I may even try and blog again tomorrow, although, now that I said that I won't. Probably. Maybe. We'll see...


  1. It rained here too ... much to Matt's delight because far less kids rang our doorbell( and I had an extra box of candy for him to eat). One kid actually opened my door because I wasn't fast enough to get there first (the odacity!) Have a great day Jude!

  2. Yep, we saw our fair share of prosti-tots. And Sean was all about the football jersey wearing teens not doing Halloween justice.

    And yeah, the kids have NO idea how much candy big mama has consumed. HA! Now I know why our parents always raked through looking for "razorblades."

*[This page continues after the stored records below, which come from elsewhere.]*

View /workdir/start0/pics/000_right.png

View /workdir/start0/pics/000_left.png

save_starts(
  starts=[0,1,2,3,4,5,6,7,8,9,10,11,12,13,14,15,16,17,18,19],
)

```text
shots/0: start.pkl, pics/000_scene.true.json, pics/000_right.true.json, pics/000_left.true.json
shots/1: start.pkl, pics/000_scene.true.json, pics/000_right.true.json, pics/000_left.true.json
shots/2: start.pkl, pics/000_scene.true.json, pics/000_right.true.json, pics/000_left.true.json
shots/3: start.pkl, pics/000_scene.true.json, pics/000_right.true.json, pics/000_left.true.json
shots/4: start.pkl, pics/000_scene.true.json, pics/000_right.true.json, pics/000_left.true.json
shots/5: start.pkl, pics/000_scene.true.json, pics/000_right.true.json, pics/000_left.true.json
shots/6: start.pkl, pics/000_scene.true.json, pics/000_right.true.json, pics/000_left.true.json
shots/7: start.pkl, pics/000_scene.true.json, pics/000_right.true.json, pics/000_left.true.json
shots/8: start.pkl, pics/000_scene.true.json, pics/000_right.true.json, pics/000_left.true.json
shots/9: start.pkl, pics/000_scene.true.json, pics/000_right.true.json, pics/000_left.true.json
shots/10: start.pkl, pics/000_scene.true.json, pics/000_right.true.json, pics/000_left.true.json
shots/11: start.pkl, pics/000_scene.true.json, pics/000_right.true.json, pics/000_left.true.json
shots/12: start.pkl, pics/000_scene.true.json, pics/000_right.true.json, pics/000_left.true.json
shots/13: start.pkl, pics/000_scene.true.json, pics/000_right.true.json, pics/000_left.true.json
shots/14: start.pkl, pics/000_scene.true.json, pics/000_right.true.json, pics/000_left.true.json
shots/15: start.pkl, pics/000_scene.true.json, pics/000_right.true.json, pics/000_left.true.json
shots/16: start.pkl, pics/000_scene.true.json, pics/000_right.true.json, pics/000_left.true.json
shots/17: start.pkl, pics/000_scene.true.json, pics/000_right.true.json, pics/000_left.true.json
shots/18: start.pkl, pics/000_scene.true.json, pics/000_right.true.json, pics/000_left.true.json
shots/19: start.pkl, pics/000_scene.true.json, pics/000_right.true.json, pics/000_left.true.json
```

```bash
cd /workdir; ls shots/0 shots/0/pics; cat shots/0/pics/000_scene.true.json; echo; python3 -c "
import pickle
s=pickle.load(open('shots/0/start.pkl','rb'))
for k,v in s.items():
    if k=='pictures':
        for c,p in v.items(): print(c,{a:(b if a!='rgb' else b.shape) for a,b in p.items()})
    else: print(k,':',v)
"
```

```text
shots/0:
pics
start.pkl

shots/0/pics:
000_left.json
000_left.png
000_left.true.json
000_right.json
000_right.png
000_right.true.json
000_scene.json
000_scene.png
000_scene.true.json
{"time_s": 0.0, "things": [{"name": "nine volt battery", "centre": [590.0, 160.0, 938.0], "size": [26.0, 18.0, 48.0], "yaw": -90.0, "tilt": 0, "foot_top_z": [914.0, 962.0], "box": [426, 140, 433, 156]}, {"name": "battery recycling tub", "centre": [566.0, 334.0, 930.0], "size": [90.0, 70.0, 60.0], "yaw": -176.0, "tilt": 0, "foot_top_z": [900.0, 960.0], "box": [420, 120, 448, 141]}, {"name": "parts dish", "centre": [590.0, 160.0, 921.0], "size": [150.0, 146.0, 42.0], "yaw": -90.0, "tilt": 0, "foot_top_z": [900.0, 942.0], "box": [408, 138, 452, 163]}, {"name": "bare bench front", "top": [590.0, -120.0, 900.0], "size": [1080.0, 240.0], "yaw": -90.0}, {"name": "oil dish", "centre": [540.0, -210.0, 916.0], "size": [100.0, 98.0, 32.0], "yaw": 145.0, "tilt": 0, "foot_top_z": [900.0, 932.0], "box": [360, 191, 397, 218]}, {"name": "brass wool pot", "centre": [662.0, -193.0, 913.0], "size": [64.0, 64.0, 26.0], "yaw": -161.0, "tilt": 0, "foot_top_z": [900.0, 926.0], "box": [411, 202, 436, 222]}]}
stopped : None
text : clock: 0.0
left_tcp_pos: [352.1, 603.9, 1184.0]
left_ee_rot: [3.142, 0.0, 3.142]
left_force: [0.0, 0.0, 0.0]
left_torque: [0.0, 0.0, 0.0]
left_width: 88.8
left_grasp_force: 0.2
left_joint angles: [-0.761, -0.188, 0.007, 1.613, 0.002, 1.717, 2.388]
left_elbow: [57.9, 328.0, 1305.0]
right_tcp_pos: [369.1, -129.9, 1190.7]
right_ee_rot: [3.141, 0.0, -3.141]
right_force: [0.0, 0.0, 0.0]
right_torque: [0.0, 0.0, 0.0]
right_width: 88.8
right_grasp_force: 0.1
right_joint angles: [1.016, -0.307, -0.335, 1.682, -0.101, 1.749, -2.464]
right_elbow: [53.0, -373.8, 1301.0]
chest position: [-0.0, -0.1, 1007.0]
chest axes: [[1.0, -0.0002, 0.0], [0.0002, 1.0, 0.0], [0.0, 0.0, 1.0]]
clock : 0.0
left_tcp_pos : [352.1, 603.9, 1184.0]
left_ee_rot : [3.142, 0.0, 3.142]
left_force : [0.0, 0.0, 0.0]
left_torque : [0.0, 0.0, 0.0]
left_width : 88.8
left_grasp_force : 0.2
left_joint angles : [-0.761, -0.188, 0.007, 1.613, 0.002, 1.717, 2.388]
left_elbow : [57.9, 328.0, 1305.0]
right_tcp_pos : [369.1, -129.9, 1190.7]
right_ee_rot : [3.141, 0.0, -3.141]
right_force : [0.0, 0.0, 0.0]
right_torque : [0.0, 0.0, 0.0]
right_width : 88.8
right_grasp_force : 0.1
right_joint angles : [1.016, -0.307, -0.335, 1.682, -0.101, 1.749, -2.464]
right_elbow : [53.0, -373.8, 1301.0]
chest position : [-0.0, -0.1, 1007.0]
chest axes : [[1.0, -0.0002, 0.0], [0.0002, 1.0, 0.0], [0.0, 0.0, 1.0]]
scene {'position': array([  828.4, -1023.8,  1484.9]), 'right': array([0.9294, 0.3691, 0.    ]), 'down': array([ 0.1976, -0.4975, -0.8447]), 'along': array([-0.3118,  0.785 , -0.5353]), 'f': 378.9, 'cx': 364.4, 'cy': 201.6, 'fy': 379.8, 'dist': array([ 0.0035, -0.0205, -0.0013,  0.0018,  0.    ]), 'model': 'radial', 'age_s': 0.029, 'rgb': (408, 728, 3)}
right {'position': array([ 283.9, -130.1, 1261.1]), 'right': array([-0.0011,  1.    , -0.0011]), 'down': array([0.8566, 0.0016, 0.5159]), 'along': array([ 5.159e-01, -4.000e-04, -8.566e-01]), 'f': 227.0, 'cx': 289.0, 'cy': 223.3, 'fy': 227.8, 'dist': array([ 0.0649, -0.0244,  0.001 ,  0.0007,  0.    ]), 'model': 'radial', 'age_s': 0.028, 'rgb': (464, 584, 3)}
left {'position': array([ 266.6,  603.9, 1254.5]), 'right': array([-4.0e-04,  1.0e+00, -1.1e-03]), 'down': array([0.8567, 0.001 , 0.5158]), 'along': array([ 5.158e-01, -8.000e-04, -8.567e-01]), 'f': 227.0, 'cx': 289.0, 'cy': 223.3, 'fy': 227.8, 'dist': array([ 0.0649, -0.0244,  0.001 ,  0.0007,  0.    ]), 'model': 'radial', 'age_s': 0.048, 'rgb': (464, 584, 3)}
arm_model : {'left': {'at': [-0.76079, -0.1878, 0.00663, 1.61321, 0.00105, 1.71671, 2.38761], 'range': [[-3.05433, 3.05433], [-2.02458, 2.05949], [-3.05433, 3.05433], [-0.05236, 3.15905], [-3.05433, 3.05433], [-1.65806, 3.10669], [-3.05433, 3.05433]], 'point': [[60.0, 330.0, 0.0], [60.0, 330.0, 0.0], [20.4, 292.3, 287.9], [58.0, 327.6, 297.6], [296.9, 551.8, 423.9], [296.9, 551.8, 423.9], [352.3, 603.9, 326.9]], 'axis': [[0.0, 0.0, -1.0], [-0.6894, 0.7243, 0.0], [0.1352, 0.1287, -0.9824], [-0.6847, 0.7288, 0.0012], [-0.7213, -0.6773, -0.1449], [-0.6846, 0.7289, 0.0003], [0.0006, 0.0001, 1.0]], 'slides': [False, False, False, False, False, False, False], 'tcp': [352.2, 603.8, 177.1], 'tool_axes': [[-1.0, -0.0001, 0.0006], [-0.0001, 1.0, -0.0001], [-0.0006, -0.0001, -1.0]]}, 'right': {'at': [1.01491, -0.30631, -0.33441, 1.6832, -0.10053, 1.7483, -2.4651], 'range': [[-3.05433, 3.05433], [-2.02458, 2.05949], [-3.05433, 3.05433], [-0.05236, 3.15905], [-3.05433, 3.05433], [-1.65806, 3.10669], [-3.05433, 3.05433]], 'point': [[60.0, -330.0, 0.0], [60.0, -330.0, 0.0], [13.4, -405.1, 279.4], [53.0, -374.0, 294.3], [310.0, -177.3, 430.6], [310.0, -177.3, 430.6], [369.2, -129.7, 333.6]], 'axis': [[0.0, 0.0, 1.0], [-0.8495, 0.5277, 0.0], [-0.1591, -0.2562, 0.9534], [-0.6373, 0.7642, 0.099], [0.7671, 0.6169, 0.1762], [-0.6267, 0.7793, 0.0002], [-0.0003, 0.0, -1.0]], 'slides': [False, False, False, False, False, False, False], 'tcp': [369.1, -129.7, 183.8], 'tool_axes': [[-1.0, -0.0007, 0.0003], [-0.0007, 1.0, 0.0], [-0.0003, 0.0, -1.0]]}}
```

  3. Oh girl, I am so with you. I have so many kids that come to the door and don't say Trick or Treat. Where's the fun in that. That said, however, I truly look forward to the day when I can parade around the neighborhood with my Granddaughter (and no she will not wear anything resembling a hooker. Grandma does have exquisite taste if nothing else), and I will NOT hold out a quilted bag for Candy...I will simply steal the candy from my aforesaid Granddaughter's bag....just like a mom...Love the post and thanks so much for your sweet comment about my beautiful girl. I am truly in love with her. (Seriously, Im looking already at Honda 50's and I found a place where you can buy the pink and black fenders and tank and such. ) Nothing too good for my girl...heeheehee

    We should possibly set up a meet in the year say, oh 2029 for Marley And Alden. I think there is a perfect age spread between them. And I would love for Marley to know a kid that's been raised by a wonderful mom. Oh....we could do the Halloween thing then too. OK now I'm just making myself laugh. HEEHEEHEE

  4. thankfully no rain here but i wasn't feeling so hot....
    and girl..i cannot stop laughing at this post..... crack me up

  5. I completely agree! We will be wearing the CUTEST shoes while all our friends are spending their money on expensive clothes, tampons and makeup on their girls! we will just get to sit back and smile.

    I passed out candy (unwillingly) to a testosterone filled teen boy, who wore his sport uniform. I told him his costume was lame and he said "would you like for me to strip tease instead?" really? Really? He was accompanied by a slew of teenage girls ....

  6. Ah.. Jude.... I love you and your words.